Космический страх для Лавкрафта - это волнующая смесь ужаса, морального отвращения и удивления. Он говорит об этом: "Когда к этому чувству страха и зла добавляется неизбежное очарование удивления и любопытства, рождается композит из острых эмоций и провокации воображения, чья жизненная сила должна, по необходимости, сохраниться до тех пор, пока существует сам человеческий род". Способность к этому чувству страха, которое, по мнению Лавкрафта, неизбежно связано с религиозным чувством, является инстинктивной. Люди, похоже, рождаются с неким страхом перед неизвестным, граничащим с благоговением. Таким образом, привлекательность сверхъестественного ужаса заключается в том, что он вызывает чувство благоговения, которое подтверждает глубоко укоренившееся человеческое убеждение о мире, а именно, что он содержит огромные неизвестные силы.

Эта способность к благоговению, предположительно в ущерб нашей культуре, принижается тем, что называют "материалистической утонченностью". Тем не менее чувствительных людей, наделенных воображением и способностью отстраняться от повседневности, можно привести к ее осознанию, которое равносильно осознанию "злобного и особого приостановления или поражения тех неизменных законов природы, которые являются нашей единственной защитой от нападок хаоса и демонов неосвоенного пространства".

Хотя все это трудно собрать воедино, суть теории Лавкрафта, похоже, заключается в том, что литература космического страха привлекает потому, что она подтверждает некую инстинктивную интуицию реальности, которую отрицает культура материалистической утонченности. Это нечто сродни религиозному чувству благоговения, постижения неизвестного, заряженного удивлением.

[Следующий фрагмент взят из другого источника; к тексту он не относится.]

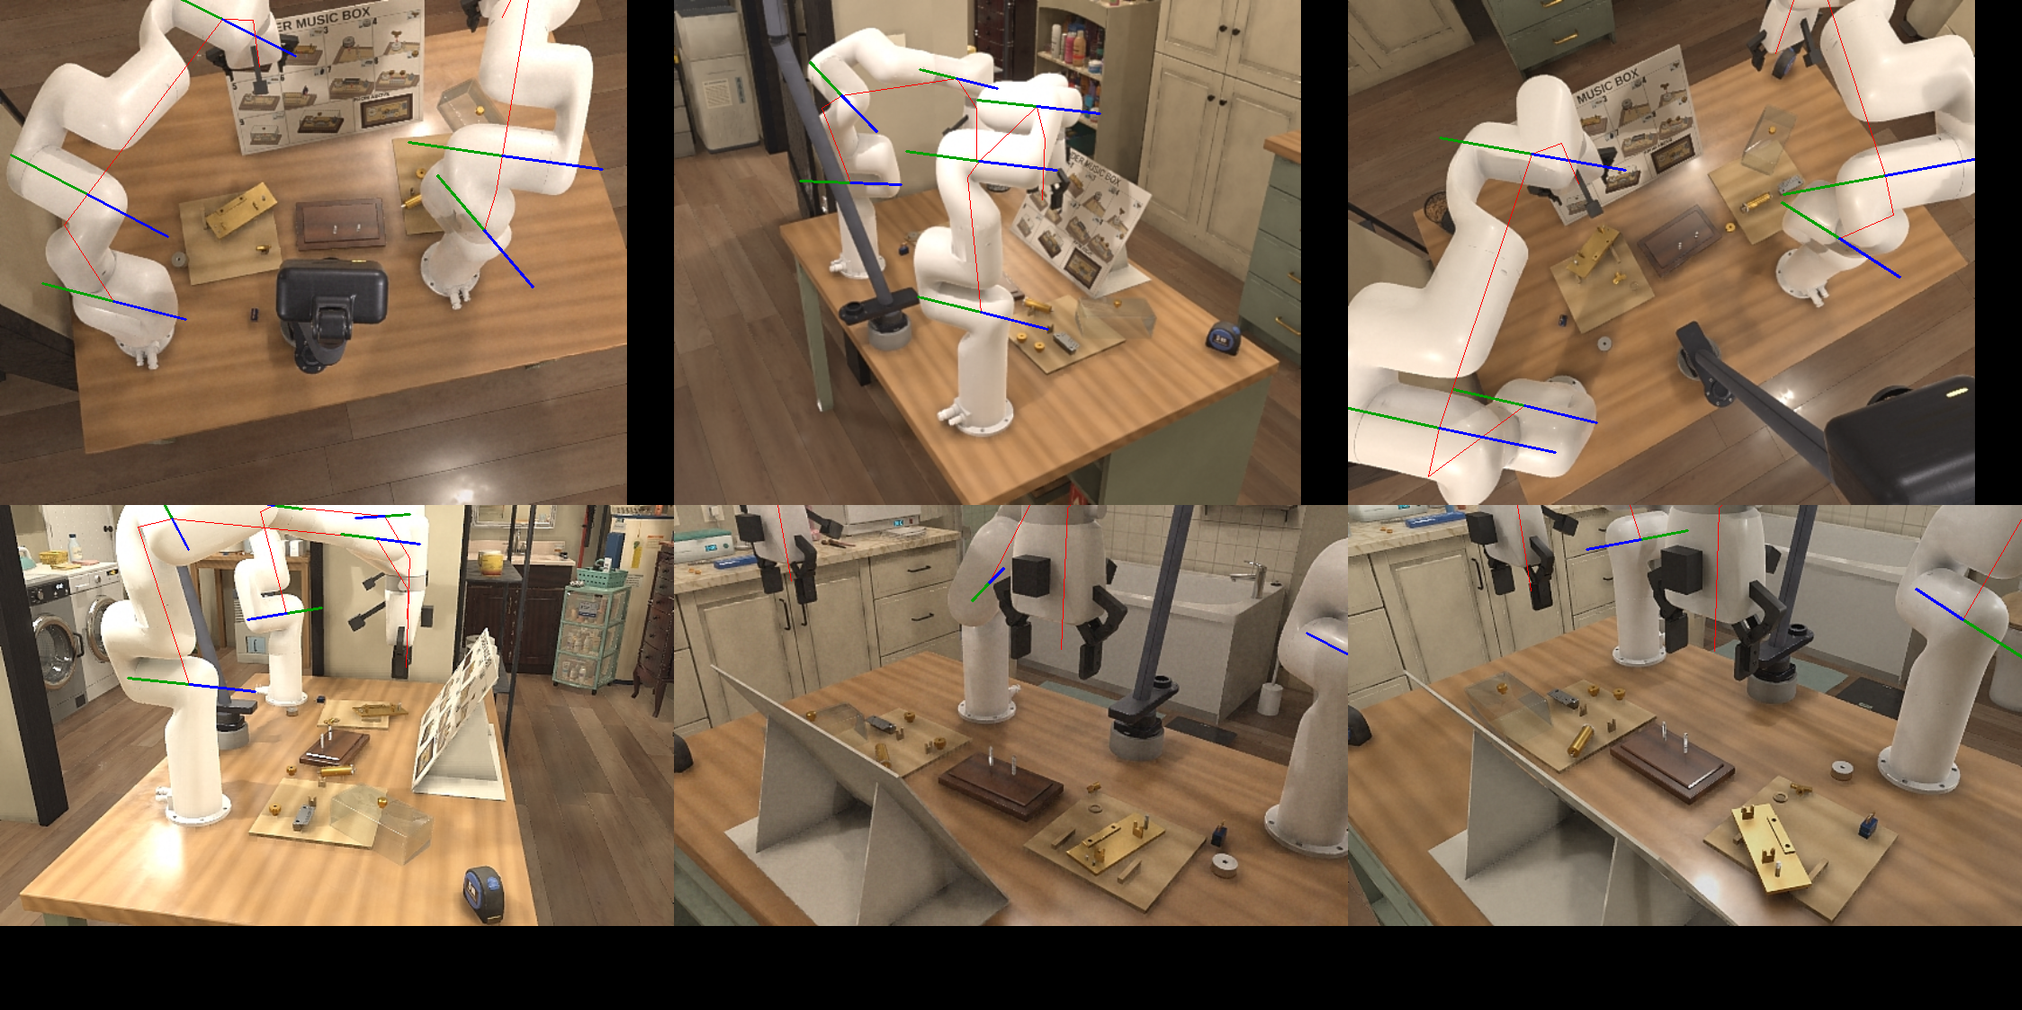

Лично мне трудно сказать, с какой точки зрения это должно быть важно - с объективной или с субъективной. Объективная интерпретация заключалась бы в том, что литература сверхъестественного ужаса эмоционально оживляет наше чувство, что на небе и на земле действительно есть вещи, не поддающиеся учету софистами-материалистами; тогда как субъективная интерпретация оставалась бы нейтральной в отношении того, что на самом деле происходит, но утверждала бы, что литература сверхъестественного ужаса поддерживает инстинктивное чувство благоговения перед неизвестным. Если Лавкрафт имеет в виду именно последнюю интерпретацию, то следует признать, что он не говорит, почему важно, чтобы это чувство благоговения или космического страха сохранялось. Возможно, он считает, что это неотъемлемая часть того, что значит быть человеком (т. е. по-человечески реагировать на мир), или, в другом ключе, потому что это незаменимая коррекция дегуманизирующего наступления материалистической утонченности.